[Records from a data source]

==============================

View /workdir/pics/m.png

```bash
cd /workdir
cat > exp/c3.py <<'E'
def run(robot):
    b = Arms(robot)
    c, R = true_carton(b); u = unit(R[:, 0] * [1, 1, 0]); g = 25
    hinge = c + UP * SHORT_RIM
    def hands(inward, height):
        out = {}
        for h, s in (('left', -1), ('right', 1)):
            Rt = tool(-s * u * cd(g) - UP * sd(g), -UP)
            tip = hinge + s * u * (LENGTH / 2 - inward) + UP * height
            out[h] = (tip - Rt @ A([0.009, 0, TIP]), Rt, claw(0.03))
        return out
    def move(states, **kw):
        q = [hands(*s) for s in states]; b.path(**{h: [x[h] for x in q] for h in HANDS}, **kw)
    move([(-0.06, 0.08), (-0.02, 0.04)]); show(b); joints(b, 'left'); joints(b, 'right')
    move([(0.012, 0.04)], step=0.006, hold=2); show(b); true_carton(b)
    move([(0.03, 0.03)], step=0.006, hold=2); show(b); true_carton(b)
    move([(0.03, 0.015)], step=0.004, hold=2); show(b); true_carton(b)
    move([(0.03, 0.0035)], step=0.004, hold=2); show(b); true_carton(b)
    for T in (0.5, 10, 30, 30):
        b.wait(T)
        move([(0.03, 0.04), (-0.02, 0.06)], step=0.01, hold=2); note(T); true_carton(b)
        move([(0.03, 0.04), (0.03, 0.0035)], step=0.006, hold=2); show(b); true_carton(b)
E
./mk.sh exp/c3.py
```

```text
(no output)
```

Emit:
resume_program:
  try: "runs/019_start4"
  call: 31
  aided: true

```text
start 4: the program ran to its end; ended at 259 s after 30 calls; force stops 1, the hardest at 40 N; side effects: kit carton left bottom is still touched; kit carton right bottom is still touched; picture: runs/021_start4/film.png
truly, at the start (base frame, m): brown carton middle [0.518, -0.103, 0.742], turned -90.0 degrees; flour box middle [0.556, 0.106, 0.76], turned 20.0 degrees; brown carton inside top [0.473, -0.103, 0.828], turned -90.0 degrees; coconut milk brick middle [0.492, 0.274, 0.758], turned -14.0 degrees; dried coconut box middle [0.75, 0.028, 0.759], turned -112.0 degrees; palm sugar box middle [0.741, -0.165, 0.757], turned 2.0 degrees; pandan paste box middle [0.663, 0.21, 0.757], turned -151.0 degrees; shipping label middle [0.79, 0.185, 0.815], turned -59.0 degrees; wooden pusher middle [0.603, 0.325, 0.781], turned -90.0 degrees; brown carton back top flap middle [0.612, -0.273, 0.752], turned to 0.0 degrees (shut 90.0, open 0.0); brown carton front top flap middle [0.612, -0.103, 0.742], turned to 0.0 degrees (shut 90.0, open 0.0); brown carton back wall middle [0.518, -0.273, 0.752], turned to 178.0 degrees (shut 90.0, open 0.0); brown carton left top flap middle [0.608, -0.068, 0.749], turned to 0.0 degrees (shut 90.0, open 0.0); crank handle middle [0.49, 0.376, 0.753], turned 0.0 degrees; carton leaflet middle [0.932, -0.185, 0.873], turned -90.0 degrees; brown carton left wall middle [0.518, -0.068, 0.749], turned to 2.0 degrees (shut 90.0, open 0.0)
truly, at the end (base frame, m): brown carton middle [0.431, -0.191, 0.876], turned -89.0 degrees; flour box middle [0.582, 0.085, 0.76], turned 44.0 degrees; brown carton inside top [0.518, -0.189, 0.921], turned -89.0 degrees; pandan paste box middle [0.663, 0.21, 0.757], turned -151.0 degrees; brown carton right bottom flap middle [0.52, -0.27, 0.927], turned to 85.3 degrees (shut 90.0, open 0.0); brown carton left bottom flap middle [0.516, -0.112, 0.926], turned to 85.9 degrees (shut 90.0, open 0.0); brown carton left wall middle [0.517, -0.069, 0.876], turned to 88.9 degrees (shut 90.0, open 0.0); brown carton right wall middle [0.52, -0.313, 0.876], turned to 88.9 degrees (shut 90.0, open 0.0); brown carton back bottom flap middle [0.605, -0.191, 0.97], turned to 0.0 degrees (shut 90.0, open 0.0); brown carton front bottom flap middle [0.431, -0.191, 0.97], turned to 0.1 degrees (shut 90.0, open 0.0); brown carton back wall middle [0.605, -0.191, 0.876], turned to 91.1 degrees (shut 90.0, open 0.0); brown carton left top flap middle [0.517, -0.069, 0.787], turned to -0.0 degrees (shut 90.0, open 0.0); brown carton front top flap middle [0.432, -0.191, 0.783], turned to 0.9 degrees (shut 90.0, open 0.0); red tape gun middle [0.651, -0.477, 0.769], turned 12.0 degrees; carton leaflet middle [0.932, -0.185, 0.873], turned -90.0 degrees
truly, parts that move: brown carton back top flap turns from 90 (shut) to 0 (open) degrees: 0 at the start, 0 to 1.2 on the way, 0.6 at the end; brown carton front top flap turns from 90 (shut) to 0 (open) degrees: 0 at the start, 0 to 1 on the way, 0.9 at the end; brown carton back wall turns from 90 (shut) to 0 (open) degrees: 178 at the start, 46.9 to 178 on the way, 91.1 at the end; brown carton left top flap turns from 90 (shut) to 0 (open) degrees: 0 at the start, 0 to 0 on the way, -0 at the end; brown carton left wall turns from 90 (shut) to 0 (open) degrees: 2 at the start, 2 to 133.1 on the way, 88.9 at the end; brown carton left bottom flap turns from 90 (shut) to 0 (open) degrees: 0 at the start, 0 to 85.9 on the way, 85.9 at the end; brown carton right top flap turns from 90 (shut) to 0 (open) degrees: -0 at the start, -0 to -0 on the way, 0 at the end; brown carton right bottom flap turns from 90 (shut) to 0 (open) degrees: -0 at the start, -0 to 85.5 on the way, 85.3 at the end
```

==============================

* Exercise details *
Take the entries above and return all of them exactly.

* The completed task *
View /workdir/pics/m.png

```bash
cd /workdir
cat > exp/c3.py <<'E'
def run(robot):
    b = Arms(robot)
    c, R = true_carton(b); u = unit(R[:, 0] * [1, 1, 0]); g = 25
    hinge = c + UP * SHORT_RIM
    def hands(inward, height):
        out = {}
        for h, s in (('left', -1), ('right', 1)):
            Rt = tool(-s * u * cd(g) - UP * sd(g), -UP)
            tip = hinge + s * u * (LENGTH / 2 - inward) + UP * height
            out[h] = (tip - Rt @ A([0.009, 0, TIP]), Rt, claw(0.03))
        return out
    def move(states, **kw):
        q = [hands(*s) for s in states]; b.path(**{h: [x[h] for x in q] for h in HANDS}, **kw)
    move([(-0.06, 0.08), (-0.02, 0.04)]); show(b); joints(b, 'left'); joints(b, 'right')
    move([(0.012, 0.04)], step=0.006, hold=2); show(b); true_carton(b)
    move([(0.03, 0.03)], step=0.006, hold=2); show(b); true_carton(b)
    move([(0.03, 0.015)], step=0.004, hold=2); show(b); true_carton(b)
    move([(0.03, 0.0035)], step=0.004, hold=2); show(b); true_carton(b)
    for T in (0.5, 10, 30, 30):
        b.wait(T)
        move([(0.03, 0.04), (-0.02, 0.06)], step=0.01, hold=2); note(T); true_carton(b)
        move([(0.03, 0.04), (0.03, 0.0035)], step=0.006, hold=2); show(b); true_carton(b)
E
./mk.sh exp/c3.py
```

```text
(no output)
```

Emit:
resume_program:
  try: "runs/019_start4"
  call: 31
  aided: true

```text
start 4: the program ran to its end; ended at 259 s after 30 calls; force stops 1, the hardest at 40 N; side effects: kit carton left bottom is still touched; kit carton right bottom is still touched; picture: runs/021_start4/film.png
truly, at the start (base frame, m): brown carton middle [0.518, -0.103, 0.742], turned -90.0 degrees; flour box middle [0.556, 0.106, 0.76], turned 20.0 degrees; brown carton inside top [0.473, -0.103, 0.828], turned -90.0 degrees; coconut milk brick middle [0.492, 0.274, 0.758], turned -14.0 degrees; dried coconut box middle [0.75, 0.028, 0.759], turned -112.0 degrees; palm sugar box middle [0.741, -0.165, 0.757], turned 2.0 degrees; pandan paste box middle [0.663, 0.21, 0.757], turned -151.0 degrees; shipping label middle [0.79, 0.185, 0.815], turned -59.0 degrees; wooden pusher middle [0.603, 0.325, 0.781], turned -90.0 degrees; brown carton back top flap middle [0.612, -0.273, 0.752], turned to 0.0 degrees (shut 90.0, open 0.0); brown carton front top flap middle [0.612, -0.103, 0.742], turned to 0.0 degrees (shut 90.0, open 0.0); brown carton back wall middle [0.518, -0.273, 0.752], turned to 178.0 degrees (shut 90.0, open 0.0); brown carton left top flap middle [0.608, -0.068, 0.749], turned to 0.0 degrees (shut 90.0, open 0.0); crank handle middle [0.49, 0.376, 0.753], turned 0.0 degrees; carton leaflet middle [0.932, -0.185, 0.873], turned -90.0 degrees; brown carton left wall middle [0.518, -0.068, 0.749], turned to 2.0 degrees (shut 90.0, open 0.0)
truly, at the end (base frame, m): brown carton middle [0.431, -0.191, 0.876], turned -89.0 degrees; flour box middle [0.582, 0.085, 0.76], turned 44.0 degrees; brown carton inside top [0.518, -0.189, 0.921], turned -89.0 degrees; pandan paste box middle [0.663, 0.21, 0.757], turned -151.0 degrees; brown carton right bottom flap middle [0.52, -0.27, 0.927], turned to 85.3 degrees (shut 90.0, open 0.0); brown carton left bottom flap middle [0.516, -0.112, 0.926], turned to 85.9 degrees (shut 90.0, open 0.0); brown carton left wall middle [0.517, -0.069, 0.876], turned to 88.9 degrees (shut 90.0, open 0.0); brown carton right wall middle [0.52, -0.313, 0.876], turned to 88.9 degrees (shut 90.0, open 0.0); brown carton back bottom flap middle [0.605, -0.191, 0.97], turned to 0.0 degrees (shut 90.0, open 0.0); brown carton front bottom flap middle [0.431, -0.191, 0.97], turned to 0.1 degrees (shut 90.0, open 0.0); brown carton back wall middle [0.605, -0.191, 0.876], turned to 91.1 degrees (shut 90.0, open 0.0); brown carton left top flap middle [0.517, -0.069, 0.787], turned to -0.0 degrees (shut 90.0, open 0.0); brown carton front top flap middle [0.432, -0.191, 0.783], turned to 0.9 degrees (shut 90.0, open 0.0); red tape gun middle [0.651, -0.477, 0.769], turned 12.0 degrees; carton leaflet middle [0.932, -0.185, 0.873], turned -90.0 degrees
truly, parts that move: brown carton back top flap turns from 90 (shut) to 0 (open) degrees: 0 at the start, 0 to 1.2 on the way, 0.6 at the end; brown carton front top flap turns from 90 (shut) to 0 (open) degrees: 0 at the start, 0 to 1 on the way, 0.9 at the end; brown carton back wall turns from 90 (shut) to 0 (open) degrees: 178 at the start, 46.9 to 178 on the way, 91.1 at the end; brown carton left top flap turns from 90 (shut) to 0 (open) degrees: 0 at the start, 0 to 0 on the way, -0 at the end; brown carton left wall turns from 90 (shut) to 0 (open) degrees: 2 at the start, 2 to 133.1 on the way, 88.9 at the end; brown carton left bottom flap turns from 90 (shut) to 0 (open) degrees: 0 at the start, 0 to 85.9 on the way, 85.9 at the end; brown carton right top flap turns from 90 (shut) to 0 (open) degrees: -0 at the start, -0 to -0 on the way, 0 at the end; brown carton right bottom flap turns from 90 (shut) to 0 (open) degrees: -0 at the start, -0 to 85.5 on the way, 85.3 at the end
```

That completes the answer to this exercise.